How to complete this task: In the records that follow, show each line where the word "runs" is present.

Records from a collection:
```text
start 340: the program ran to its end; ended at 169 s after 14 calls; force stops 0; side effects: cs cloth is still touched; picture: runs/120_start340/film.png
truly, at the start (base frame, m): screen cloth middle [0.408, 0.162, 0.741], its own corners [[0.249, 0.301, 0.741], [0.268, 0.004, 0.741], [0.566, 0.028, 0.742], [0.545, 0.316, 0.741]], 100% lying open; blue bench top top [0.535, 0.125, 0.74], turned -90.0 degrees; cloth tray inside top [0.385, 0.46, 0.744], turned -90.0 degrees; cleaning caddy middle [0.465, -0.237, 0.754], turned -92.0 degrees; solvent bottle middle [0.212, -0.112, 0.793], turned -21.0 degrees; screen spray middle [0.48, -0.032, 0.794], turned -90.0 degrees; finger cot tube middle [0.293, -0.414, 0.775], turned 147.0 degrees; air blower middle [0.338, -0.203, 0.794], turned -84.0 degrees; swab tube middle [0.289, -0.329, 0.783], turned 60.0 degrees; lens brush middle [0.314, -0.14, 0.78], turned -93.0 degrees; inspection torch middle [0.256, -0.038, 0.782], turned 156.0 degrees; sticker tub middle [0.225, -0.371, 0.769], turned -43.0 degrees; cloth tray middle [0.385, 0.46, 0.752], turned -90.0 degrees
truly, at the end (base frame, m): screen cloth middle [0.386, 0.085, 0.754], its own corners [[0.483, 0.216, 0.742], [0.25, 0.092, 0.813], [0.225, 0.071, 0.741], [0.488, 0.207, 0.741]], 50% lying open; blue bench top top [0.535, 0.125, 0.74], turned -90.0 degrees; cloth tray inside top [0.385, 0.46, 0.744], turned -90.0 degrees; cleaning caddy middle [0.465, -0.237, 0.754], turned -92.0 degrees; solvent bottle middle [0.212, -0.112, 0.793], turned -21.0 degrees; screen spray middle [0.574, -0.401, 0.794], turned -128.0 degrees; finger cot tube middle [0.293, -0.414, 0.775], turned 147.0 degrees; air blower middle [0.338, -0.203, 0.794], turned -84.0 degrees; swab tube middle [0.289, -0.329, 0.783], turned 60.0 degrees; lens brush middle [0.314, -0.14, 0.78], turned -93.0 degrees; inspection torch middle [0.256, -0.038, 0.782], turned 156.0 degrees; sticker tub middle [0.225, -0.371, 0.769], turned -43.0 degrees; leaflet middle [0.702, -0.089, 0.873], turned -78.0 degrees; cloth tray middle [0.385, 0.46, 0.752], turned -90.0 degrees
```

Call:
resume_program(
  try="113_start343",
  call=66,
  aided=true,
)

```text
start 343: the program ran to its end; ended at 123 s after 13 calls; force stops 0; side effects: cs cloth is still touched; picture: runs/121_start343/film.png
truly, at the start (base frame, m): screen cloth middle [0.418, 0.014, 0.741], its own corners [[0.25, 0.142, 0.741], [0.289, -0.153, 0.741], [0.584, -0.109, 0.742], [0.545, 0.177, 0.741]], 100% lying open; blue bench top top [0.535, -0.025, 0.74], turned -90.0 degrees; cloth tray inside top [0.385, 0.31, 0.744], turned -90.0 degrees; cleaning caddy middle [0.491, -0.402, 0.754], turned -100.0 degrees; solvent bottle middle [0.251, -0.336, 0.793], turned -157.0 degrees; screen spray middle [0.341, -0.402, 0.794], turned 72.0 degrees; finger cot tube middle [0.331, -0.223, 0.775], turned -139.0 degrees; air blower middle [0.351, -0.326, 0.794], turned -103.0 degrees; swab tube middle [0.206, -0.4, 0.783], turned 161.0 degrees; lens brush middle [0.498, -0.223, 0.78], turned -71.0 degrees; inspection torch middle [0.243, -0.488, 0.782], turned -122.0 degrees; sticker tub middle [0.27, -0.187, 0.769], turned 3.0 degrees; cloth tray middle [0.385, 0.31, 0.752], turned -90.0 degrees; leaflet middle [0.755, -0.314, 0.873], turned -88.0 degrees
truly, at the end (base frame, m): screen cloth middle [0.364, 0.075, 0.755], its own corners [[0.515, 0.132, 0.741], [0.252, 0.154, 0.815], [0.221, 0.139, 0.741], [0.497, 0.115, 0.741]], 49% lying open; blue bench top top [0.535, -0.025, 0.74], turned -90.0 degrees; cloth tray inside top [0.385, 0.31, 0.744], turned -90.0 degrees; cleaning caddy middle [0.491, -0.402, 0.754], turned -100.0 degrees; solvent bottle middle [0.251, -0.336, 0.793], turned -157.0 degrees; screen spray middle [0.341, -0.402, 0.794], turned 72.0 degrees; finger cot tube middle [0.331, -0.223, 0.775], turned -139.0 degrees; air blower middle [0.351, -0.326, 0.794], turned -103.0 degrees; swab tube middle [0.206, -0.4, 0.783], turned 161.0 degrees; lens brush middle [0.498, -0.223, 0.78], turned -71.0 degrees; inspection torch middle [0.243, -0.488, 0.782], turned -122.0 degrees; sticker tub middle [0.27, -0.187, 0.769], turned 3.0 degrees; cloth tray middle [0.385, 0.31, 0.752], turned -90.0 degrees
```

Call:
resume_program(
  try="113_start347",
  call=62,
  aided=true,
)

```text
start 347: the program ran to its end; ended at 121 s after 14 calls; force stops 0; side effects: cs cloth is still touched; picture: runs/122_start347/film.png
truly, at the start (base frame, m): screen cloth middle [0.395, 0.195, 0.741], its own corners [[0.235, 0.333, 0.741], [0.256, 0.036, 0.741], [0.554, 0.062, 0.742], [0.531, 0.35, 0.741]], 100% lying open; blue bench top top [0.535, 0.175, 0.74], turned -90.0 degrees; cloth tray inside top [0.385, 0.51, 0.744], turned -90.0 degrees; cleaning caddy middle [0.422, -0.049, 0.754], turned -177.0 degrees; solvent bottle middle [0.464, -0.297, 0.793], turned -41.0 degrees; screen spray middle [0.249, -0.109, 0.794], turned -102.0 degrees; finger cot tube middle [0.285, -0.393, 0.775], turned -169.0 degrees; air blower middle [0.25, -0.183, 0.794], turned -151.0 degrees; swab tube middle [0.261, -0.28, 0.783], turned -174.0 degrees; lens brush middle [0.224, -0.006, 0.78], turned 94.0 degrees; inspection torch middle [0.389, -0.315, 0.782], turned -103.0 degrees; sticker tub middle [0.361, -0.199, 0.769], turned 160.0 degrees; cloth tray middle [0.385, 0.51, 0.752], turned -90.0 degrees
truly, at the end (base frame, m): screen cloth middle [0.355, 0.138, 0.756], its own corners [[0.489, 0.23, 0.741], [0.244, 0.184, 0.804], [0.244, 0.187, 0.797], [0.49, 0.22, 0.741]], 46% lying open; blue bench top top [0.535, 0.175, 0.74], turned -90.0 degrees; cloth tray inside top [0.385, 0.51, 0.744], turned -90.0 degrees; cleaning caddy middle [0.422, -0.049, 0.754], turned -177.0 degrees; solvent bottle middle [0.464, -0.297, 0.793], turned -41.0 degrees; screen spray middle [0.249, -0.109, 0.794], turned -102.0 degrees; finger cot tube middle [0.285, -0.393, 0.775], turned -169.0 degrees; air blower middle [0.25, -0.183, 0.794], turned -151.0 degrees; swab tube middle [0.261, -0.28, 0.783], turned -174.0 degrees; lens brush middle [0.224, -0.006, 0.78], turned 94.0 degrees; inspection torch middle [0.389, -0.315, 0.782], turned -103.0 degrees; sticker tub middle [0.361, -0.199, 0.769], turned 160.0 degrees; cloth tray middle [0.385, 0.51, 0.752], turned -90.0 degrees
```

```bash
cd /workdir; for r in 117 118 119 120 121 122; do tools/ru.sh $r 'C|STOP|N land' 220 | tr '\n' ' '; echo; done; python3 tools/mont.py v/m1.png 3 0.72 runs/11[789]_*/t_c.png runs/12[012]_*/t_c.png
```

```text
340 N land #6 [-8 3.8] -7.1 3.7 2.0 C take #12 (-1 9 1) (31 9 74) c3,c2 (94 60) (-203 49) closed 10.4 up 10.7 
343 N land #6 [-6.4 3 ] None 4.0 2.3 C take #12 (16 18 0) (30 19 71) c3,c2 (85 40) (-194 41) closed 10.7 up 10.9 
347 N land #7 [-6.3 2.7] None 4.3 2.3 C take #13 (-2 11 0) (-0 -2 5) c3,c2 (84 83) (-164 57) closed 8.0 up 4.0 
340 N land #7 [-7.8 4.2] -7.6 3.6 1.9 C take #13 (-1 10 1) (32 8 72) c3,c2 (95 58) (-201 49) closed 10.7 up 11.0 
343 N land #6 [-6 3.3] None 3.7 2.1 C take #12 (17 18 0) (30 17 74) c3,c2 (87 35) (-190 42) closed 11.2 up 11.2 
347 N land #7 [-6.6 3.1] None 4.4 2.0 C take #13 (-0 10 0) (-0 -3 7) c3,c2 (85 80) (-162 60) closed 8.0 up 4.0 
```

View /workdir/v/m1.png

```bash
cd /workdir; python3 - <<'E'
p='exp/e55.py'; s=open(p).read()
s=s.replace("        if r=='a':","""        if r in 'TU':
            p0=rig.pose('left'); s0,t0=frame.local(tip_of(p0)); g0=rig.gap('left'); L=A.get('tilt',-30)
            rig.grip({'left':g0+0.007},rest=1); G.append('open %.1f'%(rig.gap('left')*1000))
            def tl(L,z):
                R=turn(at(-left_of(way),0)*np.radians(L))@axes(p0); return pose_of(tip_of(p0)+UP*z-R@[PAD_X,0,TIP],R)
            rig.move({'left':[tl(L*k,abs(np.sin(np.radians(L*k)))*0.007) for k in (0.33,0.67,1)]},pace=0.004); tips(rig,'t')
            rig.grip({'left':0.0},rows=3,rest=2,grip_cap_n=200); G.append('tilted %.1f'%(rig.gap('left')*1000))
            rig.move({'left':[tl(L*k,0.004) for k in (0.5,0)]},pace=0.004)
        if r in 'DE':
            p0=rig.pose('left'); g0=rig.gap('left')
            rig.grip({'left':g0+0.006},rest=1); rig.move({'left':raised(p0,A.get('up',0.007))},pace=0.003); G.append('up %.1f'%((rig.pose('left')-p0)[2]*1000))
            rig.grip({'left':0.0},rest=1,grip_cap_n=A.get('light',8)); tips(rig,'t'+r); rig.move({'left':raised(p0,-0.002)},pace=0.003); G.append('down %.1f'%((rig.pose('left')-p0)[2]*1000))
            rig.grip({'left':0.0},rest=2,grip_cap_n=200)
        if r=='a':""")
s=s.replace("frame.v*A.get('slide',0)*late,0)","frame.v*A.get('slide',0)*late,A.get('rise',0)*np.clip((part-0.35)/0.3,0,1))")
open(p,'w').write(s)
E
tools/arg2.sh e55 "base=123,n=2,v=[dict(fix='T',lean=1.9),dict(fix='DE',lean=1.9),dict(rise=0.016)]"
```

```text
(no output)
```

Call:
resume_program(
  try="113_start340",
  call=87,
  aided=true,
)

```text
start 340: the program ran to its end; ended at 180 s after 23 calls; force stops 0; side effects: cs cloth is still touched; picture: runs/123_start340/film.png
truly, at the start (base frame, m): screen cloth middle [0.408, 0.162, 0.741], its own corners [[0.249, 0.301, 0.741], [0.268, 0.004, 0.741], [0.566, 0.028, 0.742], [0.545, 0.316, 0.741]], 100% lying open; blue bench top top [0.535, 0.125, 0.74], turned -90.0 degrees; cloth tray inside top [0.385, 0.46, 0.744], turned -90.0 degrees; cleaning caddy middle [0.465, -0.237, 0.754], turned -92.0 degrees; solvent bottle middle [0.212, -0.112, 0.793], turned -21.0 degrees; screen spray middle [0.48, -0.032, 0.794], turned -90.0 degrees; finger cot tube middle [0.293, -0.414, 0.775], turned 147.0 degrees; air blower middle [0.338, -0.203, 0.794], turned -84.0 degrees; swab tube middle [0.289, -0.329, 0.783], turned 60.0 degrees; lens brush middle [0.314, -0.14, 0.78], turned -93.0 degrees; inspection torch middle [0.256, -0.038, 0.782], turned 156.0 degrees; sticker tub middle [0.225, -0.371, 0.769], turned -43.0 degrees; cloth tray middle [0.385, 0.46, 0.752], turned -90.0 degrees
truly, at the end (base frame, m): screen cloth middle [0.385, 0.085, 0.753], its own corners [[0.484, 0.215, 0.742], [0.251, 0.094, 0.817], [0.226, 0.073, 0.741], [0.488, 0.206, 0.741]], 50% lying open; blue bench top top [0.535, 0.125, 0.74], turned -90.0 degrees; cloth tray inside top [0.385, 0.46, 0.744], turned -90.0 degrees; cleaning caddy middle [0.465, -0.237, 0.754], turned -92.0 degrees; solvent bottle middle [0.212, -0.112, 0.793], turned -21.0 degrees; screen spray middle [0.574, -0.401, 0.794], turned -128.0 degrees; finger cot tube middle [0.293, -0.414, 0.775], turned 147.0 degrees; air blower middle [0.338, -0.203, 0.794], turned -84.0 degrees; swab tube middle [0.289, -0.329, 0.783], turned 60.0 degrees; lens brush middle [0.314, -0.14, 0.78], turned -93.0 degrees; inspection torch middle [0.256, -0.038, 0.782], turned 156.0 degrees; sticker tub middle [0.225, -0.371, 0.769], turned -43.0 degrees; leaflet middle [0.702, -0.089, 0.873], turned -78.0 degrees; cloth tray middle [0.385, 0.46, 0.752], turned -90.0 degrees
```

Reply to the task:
start 340: the program ran to its end; ended at 169 s after 14 calls; force stops 0; side effects: cs cloth is still touched; picture: runs/120_start340/film.png
start 343: the program ran to its end; ended at 123 s after 13 calls; force stops 0; side effects: cs cloth is still touched; picture: runs/121_start343/film.png
start 347: the program ran to its end; ended at 121 s after 14 calls; force stops 0; side effects: cs cloth is still touched; picture: runs/122_start347/film.png
cd /workdir; for r in 117 118 119 120 121 122; do tools/ru.sh $r 'C|STOP|N land' 220 | tr '\n' ' '; echo; done; python3 tools/mont.py v/m1.png 3 0.72 runs/11[789]_*/t_c.png runs/12[012]_*/t_c.png
start 340: the program ran to its end; ended at 180 s after 23 calls; force stops 0; side effects: cs cloth is still touched; picture: runs/123_start340/film.png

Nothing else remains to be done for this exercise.